I shrugged again. ‘Why would you think that?' I said as mildly as I could manage.

Judging by the look that crossed his face, either I'd been a lot more aggressive than I'd intended or he really was a shrinking violet.

‘He was there,' he said. ‘Waving this bloody great knife. Why do you think we ran?'

‘Are you sure it was him?' I said. ‘They'd dealt with him a couple of times before without much difficulty. What would have been different this time?'

He looked at me warily, not saying anything. The accusation was in the look.

‘For the record,' I said, turning to Les and Charlie, ‘I wasn't there. And knives are not my style.' But I was thinking back to what Lee had said to me the night before. It had sounded suspiciously like knives might be
his
style.

‘No one's accusing you of anything, Tony,' Les said.

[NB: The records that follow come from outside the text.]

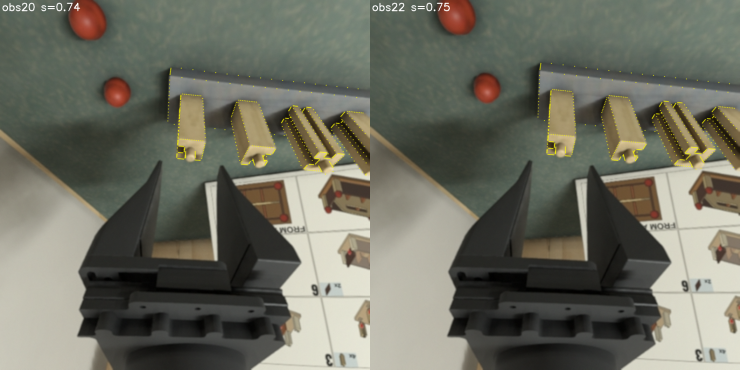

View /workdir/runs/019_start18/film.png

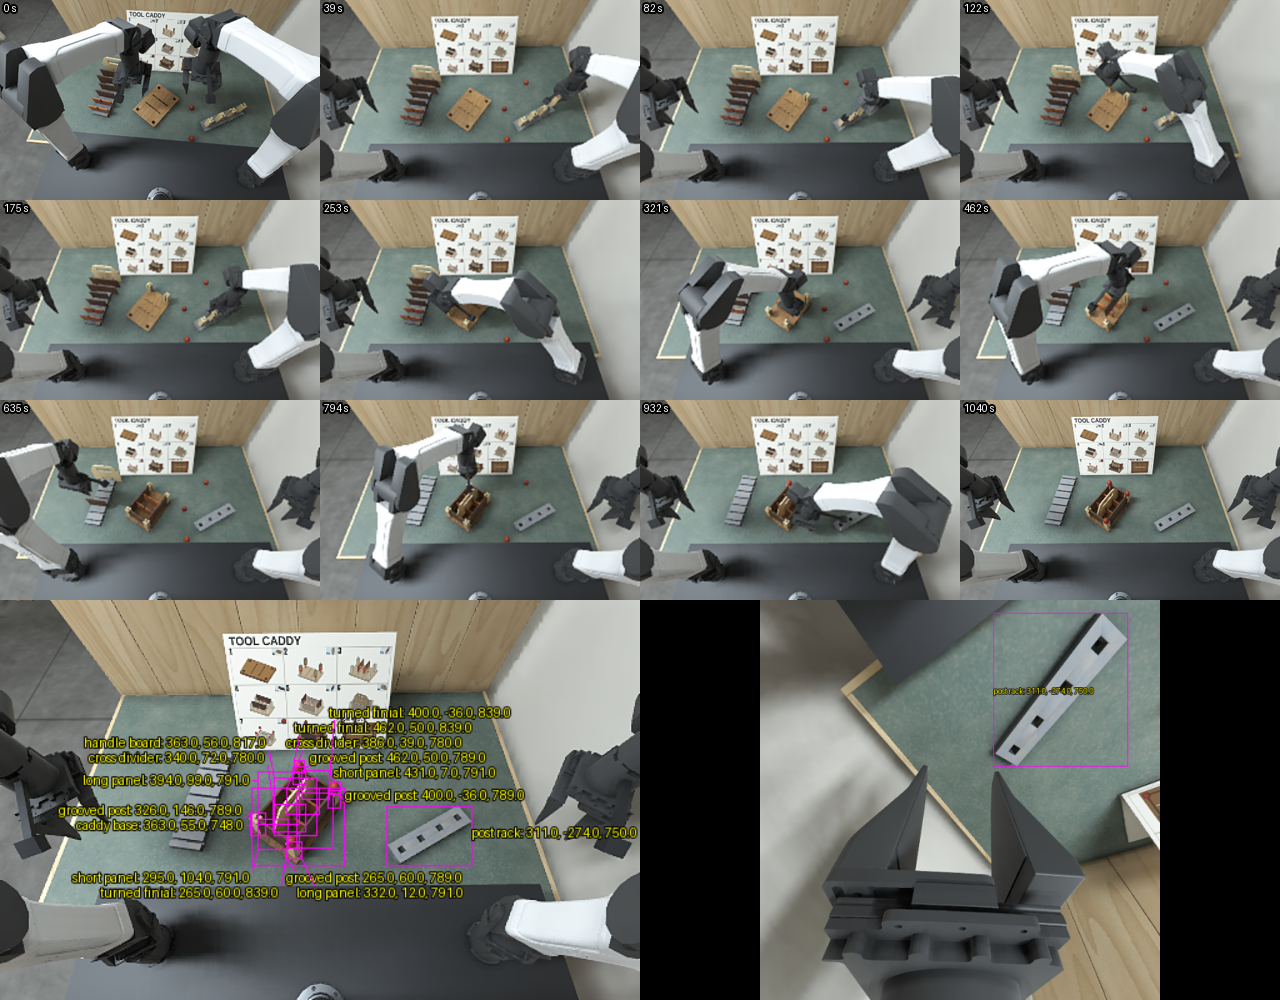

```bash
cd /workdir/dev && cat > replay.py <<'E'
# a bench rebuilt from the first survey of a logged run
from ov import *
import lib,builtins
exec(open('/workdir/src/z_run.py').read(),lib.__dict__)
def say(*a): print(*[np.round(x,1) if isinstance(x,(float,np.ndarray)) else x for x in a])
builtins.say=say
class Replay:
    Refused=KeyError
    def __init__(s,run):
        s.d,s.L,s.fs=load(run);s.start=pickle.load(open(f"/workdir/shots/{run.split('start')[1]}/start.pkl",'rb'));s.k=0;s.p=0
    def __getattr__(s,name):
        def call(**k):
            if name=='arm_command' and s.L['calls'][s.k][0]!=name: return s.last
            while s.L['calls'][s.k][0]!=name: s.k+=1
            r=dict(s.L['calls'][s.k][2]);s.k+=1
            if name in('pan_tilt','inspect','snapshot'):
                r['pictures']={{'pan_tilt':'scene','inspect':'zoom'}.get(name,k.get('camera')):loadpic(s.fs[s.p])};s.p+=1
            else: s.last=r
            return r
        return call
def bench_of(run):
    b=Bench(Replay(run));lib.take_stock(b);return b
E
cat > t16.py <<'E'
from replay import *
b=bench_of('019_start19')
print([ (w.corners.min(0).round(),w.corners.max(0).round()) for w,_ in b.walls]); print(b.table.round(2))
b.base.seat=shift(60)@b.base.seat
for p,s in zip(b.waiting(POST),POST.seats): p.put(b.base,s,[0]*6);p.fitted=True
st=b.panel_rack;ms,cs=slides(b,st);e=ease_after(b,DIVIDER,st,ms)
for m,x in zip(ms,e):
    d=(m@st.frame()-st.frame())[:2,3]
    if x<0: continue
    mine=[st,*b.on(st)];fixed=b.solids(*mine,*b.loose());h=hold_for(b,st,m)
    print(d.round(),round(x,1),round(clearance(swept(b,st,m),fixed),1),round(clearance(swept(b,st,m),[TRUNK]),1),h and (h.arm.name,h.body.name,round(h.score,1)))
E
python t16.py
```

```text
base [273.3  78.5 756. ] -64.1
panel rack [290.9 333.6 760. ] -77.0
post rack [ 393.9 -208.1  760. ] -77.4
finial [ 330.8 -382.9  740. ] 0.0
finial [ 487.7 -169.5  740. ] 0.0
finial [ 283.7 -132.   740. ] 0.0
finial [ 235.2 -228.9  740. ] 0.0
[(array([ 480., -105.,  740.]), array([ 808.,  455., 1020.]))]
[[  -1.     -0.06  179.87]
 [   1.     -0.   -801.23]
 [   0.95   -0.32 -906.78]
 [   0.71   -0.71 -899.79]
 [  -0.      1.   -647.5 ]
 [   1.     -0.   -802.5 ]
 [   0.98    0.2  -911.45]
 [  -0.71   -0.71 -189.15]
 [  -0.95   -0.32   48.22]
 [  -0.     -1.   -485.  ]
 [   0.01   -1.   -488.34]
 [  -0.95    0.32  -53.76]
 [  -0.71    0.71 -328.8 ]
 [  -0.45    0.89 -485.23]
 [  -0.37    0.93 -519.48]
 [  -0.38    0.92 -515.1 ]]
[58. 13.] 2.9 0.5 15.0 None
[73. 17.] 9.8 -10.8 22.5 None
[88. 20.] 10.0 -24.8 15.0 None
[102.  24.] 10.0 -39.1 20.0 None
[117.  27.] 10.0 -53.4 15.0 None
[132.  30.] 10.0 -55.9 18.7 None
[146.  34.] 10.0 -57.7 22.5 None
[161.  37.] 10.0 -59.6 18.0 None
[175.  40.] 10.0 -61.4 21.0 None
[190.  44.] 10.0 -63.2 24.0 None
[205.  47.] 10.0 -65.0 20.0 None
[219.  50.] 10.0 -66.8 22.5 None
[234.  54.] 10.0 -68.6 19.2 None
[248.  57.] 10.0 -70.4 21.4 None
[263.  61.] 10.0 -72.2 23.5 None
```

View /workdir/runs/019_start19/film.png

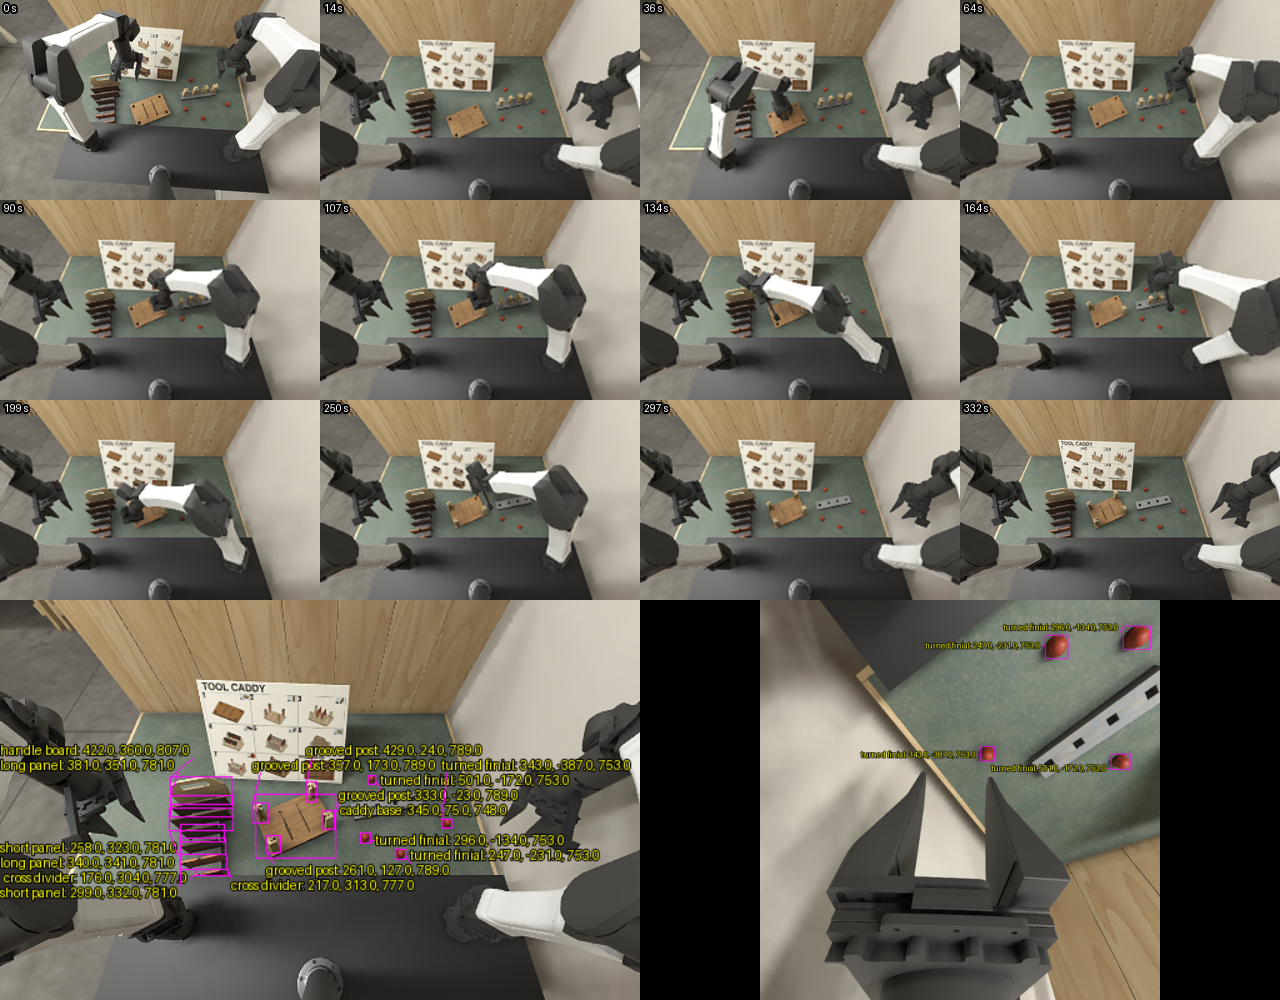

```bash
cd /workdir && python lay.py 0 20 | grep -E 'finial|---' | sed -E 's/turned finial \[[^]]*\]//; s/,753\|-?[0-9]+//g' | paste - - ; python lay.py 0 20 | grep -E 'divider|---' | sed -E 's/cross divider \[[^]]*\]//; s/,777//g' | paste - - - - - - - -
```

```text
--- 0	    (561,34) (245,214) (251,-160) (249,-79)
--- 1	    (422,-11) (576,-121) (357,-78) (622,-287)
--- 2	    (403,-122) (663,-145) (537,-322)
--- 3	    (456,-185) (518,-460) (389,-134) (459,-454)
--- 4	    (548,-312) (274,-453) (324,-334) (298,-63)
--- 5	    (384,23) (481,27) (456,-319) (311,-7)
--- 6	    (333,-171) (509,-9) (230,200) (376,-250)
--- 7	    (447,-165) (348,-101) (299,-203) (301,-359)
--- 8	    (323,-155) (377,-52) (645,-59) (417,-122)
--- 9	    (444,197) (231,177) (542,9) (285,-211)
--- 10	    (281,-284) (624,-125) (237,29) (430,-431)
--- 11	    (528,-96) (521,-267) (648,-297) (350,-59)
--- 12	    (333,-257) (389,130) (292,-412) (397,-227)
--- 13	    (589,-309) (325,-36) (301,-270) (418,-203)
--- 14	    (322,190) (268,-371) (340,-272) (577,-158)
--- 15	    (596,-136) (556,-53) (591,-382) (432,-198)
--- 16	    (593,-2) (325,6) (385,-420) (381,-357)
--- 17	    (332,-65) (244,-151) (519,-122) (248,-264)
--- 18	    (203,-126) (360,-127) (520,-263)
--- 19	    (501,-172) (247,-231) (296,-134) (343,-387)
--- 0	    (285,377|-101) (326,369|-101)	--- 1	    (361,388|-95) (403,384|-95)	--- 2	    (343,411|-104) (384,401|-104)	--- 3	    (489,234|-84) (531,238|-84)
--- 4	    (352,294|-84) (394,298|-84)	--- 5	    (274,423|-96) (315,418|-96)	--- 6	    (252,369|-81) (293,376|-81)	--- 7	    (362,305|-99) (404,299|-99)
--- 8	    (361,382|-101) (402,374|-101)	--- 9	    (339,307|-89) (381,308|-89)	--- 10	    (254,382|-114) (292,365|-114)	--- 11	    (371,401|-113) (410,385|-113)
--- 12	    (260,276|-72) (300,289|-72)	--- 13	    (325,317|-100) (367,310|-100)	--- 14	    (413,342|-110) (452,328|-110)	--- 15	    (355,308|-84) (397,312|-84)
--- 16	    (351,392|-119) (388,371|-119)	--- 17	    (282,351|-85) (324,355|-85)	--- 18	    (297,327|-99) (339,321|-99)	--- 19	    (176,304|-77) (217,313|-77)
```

‘I rather think they are,' I said.

It wasn't just Philip Graham. The Mountjoys obviously thought I was involved too. And they, equally obviously, thought that I was connected, and that a corrective punishment was therefore not advisable. My thoughts strayed to Big Malc and his boss. I wondered who that might be.

‘What are you involved in, Philip?' I said.

‘Nothing,' he said.

‘Oh, come on. Why didn't you call the police?'

‘Ricky didn't think it was a good idea,' he said, looking past me.